I can be precise about the day it began. It was December 10, 1974. That was the day I met Billy Sive, and he asked me to coach him.

The night before, a heavy snowfall had blanketed New York State. Around eight that morning, I ate breakfast as usual in the college dining room. Then, whistling cheerfully, I walked over to the athletic building. The sun had already come out, and the white landscape of the campus was blinding. I stepped past the students shoveling snow.

"Hi," I said to them. I smiled. I had no idea how my life was about to change.

"Hi, Mr. Brown," they said. They smiled back.

When I got to my office, I found the president and founder of Prescott College, Joseph A. Prescott, waiting for me by the locked door. He was wearing a sheepskin jacket, carrying his usual briefcase fat with papers, plus two steaming cups, one coffee, one tea.

When Joe comes around early in the morning like that, I always know something is up.

"Here's something to thaw you out," he said, giving me the tea.

We went into the office. Joe hauled off his sheepskin and settled his lanky brown-suited frame into the battered oak armchair by my desk. I settled my lanky parkaed form into the creaky swivel desk-chair. On the desk, everything was neat, but very piled: students' papers, entry blanks for meets, track and field publications. On the raw concrete wall, the big bulletin board displayed schedules. Some framed photographs: myself in Marine dress uniform twenty years ago, myself as a Villanova miler, other runners I'd trained. A big bookshelf was stuffed with books on sports.

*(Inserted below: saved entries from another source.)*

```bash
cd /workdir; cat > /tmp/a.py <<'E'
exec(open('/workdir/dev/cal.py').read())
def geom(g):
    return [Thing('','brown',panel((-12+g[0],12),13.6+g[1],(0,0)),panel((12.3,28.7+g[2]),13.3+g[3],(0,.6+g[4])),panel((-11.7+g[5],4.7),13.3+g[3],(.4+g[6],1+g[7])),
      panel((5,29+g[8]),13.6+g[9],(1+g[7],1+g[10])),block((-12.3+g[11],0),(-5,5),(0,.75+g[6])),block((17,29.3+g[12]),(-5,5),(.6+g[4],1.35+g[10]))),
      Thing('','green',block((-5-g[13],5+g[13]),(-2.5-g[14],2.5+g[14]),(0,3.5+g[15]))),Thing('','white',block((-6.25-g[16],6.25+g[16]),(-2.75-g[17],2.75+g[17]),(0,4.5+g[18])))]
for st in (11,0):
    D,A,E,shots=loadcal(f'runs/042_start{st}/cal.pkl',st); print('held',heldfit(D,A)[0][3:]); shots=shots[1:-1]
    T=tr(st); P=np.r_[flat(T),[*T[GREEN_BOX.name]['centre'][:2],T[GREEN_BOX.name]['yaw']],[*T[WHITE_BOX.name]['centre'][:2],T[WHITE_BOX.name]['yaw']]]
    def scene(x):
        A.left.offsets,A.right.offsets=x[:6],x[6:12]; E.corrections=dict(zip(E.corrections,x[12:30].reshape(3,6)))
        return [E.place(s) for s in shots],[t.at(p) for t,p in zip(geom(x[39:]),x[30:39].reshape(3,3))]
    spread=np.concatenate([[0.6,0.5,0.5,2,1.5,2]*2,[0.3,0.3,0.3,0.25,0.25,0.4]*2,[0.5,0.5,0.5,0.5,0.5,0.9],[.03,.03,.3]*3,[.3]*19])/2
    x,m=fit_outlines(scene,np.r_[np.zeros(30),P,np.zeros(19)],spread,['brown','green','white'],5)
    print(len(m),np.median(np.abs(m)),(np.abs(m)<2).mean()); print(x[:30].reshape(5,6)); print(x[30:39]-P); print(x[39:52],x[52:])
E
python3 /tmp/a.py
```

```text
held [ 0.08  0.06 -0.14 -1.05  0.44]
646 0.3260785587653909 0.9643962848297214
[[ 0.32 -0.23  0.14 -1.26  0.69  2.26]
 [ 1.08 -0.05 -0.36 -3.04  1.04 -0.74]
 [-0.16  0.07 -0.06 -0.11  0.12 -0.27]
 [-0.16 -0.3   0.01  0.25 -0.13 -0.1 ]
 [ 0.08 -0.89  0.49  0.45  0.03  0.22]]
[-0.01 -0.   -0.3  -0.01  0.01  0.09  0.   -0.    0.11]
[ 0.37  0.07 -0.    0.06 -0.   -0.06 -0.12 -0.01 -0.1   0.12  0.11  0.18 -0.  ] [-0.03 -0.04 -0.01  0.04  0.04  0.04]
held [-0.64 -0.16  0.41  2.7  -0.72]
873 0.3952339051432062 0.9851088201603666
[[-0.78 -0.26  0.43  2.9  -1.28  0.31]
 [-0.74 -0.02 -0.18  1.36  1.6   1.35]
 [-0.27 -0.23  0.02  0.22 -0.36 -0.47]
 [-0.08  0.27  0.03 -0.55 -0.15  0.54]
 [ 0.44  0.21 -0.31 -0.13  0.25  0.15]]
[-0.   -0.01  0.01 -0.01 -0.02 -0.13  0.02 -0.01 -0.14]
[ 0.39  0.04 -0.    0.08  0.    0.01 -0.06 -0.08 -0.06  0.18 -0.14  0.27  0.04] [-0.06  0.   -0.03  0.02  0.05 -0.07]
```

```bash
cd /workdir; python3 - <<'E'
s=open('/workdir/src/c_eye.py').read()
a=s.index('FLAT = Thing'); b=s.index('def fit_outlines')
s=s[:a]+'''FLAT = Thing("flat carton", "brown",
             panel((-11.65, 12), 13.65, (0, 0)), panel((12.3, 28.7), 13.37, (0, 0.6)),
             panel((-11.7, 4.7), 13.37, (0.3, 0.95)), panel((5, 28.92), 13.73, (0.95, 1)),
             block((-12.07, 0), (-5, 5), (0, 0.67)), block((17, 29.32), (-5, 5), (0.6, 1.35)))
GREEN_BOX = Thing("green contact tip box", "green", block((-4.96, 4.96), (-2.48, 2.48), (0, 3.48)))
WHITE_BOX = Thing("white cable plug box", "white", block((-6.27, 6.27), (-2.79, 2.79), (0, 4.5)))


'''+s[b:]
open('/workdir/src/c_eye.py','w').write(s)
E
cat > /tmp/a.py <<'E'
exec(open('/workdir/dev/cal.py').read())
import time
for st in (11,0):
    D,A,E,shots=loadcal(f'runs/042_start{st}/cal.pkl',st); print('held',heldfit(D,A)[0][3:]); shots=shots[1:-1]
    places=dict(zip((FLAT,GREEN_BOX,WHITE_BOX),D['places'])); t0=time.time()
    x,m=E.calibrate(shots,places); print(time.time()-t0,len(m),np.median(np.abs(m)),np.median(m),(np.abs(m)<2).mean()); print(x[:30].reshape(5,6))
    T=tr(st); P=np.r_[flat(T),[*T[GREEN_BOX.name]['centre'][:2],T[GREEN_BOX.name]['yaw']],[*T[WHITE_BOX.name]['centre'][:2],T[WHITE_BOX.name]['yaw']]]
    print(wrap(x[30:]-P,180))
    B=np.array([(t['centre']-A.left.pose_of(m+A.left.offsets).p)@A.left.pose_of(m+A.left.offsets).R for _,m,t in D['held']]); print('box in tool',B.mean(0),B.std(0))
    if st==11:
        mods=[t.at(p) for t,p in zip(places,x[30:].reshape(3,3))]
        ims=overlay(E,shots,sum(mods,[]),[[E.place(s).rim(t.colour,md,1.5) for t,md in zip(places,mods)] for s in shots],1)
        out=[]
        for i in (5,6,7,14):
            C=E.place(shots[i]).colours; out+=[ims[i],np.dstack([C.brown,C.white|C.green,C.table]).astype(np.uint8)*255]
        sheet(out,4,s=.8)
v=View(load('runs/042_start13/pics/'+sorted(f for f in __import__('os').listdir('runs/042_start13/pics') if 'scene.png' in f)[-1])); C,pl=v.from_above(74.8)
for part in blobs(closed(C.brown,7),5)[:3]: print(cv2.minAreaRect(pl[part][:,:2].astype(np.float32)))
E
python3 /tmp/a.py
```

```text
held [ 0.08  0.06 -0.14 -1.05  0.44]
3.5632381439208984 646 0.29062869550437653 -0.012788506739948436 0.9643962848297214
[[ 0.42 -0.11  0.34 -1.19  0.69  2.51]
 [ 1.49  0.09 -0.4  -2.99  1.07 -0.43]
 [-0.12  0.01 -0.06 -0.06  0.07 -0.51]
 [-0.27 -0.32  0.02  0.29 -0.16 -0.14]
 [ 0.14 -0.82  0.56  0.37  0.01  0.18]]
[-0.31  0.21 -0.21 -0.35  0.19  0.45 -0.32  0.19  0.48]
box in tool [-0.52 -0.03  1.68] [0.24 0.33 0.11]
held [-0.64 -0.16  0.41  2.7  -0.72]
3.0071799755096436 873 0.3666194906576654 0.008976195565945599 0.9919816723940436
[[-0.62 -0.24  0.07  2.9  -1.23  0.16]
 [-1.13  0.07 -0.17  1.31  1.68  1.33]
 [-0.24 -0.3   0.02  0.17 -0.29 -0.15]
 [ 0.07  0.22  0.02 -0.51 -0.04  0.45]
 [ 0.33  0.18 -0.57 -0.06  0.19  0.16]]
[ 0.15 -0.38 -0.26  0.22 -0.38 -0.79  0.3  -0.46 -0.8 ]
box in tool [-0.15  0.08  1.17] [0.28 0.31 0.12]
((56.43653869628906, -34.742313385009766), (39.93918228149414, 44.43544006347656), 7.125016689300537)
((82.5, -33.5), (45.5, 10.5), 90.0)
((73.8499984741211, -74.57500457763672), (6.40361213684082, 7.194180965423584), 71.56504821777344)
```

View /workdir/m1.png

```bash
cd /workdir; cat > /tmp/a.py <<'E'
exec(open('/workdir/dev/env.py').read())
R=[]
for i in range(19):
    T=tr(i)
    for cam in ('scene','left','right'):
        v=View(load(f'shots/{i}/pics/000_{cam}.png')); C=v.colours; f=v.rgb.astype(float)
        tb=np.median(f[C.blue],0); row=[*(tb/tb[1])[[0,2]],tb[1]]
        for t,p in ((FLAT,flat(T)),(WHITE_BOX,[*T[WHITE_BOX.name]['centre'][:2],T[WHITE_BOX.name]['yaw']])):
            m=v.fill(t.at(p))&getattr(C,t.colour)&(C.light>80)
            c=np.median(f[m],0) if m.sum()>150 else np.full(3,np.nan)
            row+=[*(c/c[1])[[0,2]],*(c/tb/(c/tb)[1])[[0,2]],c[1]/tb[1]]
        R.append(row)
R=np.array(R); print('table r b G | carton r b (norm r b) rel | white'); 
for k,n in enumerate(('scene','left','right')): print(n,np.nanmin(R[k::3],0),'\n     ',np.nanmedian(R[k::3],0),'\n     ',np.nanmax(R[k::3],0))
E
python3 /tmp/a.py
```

"What's up, Joe?" I said, sipping my tea.

Joe lit a cigarette, boldly facing down my frown. "Harlan," he said, "you know those three boys that were suspended from Oregon."

I nodded. The track press had been full of it. Boys often get suspended from school teams these days. The youth revolution has hit track, and disciplinarian coaches have endless squabbles with their runners about late hours, hair styles, sex, drugs, etc. I had had a few of those squabbles myself. But the University of Oregon, the Jerusalem of U.S. track, had just unloaded three of its best senior-year runners. That was something else again. "Disciplinary reasons," head coach Gus Lind-quist had said. But he hadn't been specific. Everybody had been mystified by the biblical heat of Lindquist's wrath.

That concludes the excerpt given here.